Coachbetter holt 6,4 Millionen Franken - DFB steigt als Investor ein

Das Thurgauer SportTech-Start-up Coachbetter hat eine Pre-Series-A-Finanzierungsrunde über 8,2 Millionen US-Dollar abgeschlossen. Das entspricht rund 6,4 Millionen Franken. Neu beteiligt sich auch der Deutsche Fussball-Bund (DFB) als strategischer Investor. Gemeinsam wollen beide Seiten die digitale Infrastruktur für den Amateurfussball weiter ausbauen.

Coachbetter wurde 2018 gegründet und entwickelt eine Plattform für Sportvereine, die Trainingsplanung, Teammanagement und Kommunikation kombiniert. Coaches können damit unter anderem Trainingseinheiten erstellen, Spiele analysieren, Leistungsdaten auswerten und auf eine Bibliothek mit mehr als 700 Übungen und Fachinhalten zugreifen.

Zusätzlich unterstützt die Lösung Breitensportvereine bei administrativen Aufgaben sowie mit Trainingsprogrammen und Masterclasses für Trainer. Der Fokus liegt aktuell auf Fussball, grundsätzlich eignet sich die Plattform aber auch für andere Sportarten wie Tennis. Das Unternehmen beschäftigt rund 60 Mitarbeiter. Zu den wichtigsten Märkten zählen derzeit die USA, Australien und Deutschland.

Plattform wird weltweit genutzt

Nach Angaben des Unternehmens nutzen weltweit tausende Amateurvereine, nationale Verbände sowie Spitzenklubs wie Manchester City und Borussia Dortmund die Plattform. Zu den bisherigen Gesellschaftern gehören zudem prominente Persönlichkeiten aus dem internationalen Fussball, darunter Hansi Flick, Julian Draxler und Paul Lambert.

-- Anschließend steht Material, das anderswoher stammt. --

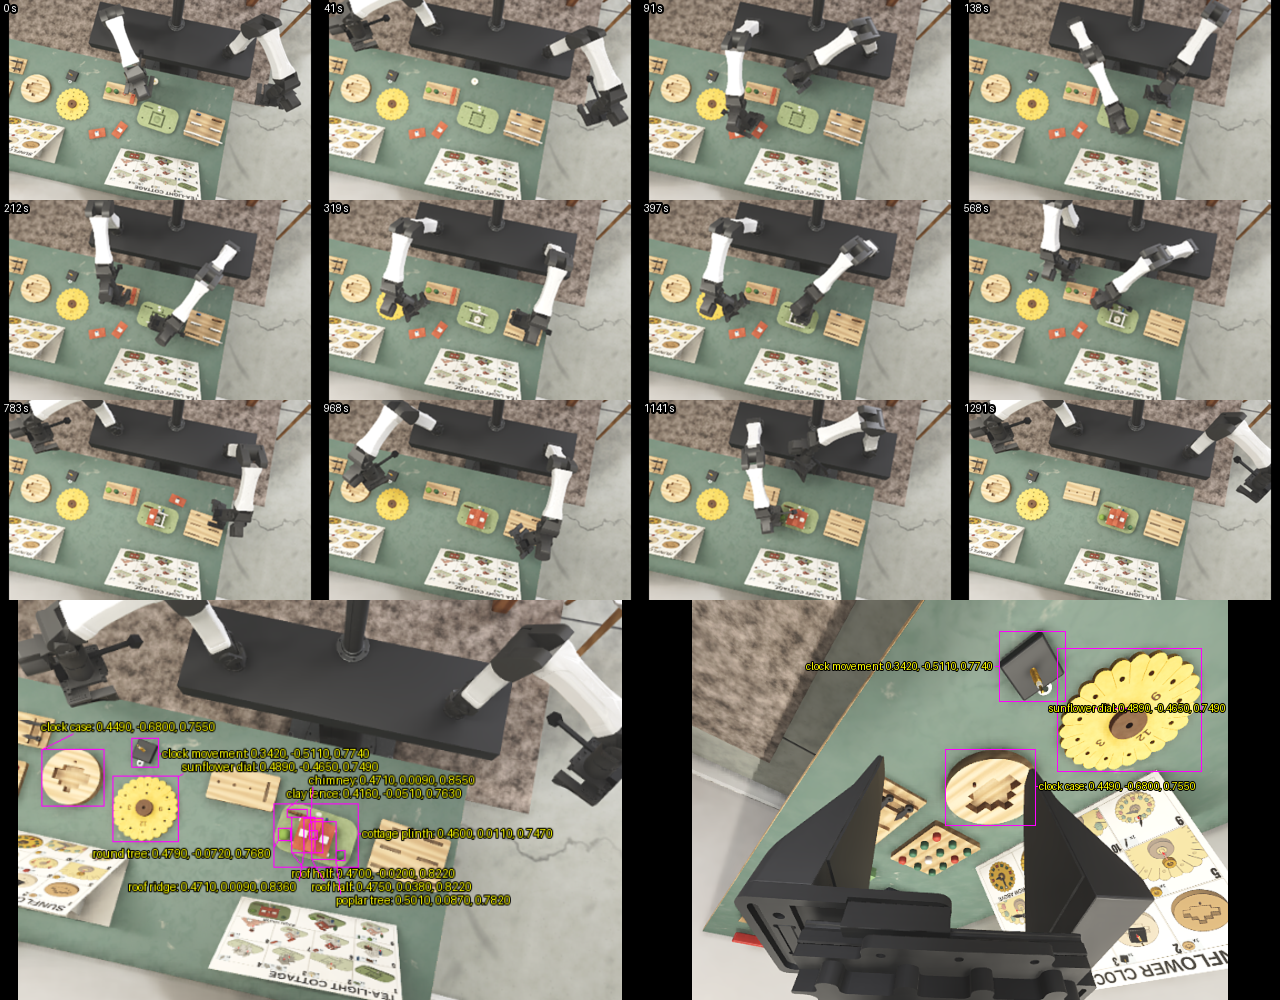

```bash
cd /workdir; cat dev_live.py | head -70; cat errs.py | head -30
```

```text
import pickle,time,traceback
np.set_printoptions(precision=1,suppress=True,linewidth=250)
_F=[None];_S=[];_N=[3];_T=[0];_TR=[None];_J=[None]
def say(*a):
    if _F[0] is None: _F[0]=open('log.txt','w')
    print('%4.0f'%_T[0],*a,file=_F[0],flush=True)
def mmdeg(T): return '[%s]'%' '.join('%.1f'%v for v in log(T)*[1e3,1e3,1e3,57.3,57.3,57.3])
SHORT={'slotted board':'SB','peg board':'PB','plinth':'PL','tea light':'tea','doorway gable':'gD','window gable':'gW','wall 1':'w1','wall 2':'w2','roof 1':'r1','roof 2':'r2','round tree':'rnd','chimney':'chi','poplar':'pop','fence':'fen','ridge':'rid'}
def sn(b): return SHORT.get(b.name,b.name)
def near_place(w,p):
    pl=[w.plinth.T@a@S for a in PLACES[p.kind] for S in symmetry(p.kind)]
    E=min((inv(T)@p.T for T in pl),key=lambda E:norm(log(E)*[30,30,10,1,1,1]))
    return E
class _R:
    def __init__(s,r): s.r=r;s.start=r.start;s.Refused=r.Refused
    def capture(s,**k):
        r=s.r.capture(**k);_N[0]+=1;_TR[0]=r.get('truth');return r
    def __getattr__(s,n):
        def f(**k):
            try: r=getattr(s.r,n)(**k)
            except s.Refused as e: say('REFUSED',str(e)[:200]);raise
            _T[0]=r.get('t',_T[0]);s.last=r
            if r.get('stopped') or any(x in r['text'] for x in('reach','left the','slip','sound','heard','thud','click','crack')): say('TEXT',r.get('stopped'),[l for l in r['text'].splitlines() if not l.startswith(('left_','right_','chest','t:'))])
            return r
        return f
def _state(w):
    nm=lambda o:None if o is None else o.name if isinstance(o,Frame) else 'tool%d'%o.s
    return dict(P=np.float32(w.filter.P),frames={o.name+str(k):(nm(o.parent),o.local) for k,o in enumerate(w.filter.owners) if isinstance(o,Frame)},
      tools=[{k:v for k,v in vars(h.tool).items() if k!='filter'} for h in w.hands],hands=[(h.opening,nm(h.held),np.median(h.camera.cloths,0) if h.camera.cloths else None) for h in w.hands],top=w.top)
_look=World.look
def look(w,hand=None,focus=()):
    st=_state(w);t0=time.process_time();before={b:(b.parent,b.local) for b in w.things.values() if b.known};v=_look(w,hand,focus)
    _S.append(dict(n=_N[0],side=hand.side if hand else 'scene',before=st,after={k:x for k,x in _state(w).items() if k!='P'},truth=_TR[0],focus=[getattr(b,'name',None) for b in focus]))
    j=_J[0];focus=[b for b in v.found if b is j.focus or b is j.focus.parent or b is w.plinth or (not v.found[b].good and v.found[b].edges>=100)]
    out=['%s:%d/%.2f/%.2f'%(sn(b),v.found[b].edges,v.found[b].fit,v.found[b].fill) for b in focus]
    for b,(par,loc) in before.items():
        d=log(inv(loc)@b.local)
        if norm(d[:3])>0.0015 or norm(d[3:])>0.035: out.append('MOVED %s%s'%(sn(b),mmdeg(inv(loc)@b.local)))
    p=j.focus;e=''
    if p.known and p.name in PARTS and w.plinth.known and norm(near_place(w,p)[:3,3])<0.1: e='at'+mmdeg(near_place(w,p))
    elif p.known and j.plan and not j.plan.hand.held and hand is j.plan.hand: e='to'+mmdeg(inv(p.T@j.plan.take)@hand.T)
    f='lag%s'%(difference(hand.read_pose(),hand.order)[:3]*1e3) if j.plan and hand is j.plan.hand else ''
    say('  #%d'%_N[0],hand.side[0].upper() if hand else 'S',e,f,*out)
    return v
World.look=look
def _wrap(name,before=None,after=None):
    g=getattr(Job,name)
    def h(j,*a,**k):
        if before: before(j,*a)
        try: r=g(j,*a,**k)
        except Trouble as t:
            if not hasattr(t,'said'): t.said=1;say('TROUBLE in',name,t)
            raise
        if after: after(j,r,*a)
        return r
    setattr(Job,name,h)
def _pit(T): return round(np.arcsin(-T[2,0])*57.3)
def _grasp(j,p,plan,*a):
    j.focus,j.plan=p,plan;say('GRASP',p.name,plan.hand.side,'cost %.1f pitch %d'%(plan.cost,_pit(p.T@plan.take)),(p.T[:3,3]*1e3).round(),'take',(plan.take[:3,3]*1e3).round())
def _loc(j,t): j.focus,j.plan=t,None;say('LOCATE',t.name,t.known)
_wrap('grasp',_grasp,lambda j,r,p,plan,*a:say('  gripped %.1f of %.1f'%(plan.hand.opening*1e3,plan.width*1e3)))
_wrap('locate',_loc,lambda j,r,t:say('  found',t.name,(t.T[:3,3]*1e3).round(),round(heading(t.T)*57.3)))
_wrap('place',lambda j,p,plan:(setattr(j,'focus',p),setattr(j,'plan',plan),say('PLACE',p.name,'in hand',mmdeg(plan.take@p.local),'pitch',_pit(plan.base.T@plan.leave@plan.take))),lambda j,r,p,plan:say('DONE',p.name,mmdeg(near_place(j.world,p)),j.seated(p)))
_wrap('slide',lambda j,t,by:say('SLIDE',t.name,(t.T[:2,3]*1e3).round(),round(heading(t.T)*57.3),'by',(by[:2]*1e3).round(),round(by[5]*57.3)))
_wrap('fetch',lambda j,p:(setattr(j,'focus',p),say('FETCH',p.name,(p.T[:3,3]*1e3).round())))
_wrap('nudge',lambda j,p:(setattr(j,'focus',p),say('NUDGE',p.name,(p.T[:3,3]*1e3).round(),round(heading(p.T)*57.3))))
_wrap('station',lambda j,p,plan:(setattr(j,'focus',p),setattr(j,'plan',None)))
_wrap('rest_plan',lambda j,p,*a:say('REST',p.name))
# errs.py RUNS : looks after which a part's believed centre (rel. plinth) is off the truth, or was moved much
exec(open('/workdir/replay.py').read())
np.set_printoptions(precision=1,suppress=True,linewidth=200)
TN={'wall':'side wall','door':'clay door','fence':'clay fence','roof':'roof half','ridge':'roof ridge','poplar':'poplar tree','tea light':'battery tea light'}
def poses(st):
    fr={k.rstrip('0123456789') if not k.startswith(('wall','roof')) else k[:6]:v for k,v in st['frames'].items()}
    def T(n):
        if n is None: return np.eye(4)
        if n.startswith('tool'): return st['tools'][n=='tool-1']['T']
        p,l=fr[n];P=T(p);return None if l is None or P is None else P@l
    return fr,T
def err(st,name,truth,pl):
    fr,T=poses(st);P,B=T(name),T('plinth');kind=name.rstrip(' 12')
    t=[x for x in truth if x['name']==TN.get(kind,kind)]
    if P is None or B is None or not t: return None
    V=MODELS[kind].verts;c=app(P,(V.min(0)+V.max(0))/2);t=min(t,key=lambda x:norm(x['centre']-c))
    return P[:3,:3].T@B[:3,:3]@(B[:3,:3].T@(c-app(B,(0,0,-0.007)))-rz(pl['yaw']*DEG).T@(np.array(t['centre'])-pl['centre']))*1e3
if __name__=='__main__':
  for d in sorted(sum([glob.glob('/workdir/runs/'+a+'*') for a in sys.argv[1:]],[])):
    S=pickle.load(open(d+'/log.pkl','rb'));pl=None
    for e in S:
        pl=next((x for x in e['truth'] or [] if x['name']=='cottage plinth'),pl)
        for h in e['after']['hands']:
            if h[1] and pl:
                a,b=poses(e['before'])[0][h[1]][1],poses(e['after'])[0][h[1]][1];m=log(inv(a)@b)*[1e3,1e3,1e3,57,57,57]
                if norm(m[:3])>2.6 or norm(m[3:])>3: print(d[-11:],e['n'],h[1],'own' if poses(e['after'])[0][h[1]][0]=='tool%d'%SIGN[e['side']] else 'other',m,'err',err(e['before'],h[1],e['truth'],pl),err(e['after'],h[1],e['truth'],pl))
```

An der aktuellen Finanzierungsrunde beteiligten sich unter anderem die bestehenden Investoren Brighteye Ventures, Swiss Founders Fund und ZEN11 sowie erneut Hansi Flick, Paul Lambert und Julian Draxler.

Ausbau der Plattform geplant

Das Kapital soll insbesondere in den Ausbau des Teams und die Weiterentwicklung der Plattform investiert werden. Erkenntnisse aus dem Profifussball sollen dabei stärker in die Produktentwicklung einfliessen.

Mit dem Einstieg des DFB gewinnt Coachbetter zusätzlich einen strategisch wichtigen Partner. Gemeinsam arbeiten beide Seiten am Projekt «Digitale Vereinsheim», das Vereine, Ehrenamtliche und Mitglieder im Amateurfussball administrativ entlasten soll. Der DFB zählt über acht Millionen Mitglieder und mehr als 24’000 Vereine.

«Dass der DFB Gesellschafter wird, ist für uns ein klares Signal: Wir bauen die Plattform, auf der Fussball weltweit organisiert, trainiert und entwickelt wird. Deutschland ist der Startpunkt – die Ambition ist global», wird Patrick Patzig, Co-Founder und CEO von Coachbetter, in der Mitteilung zitiert.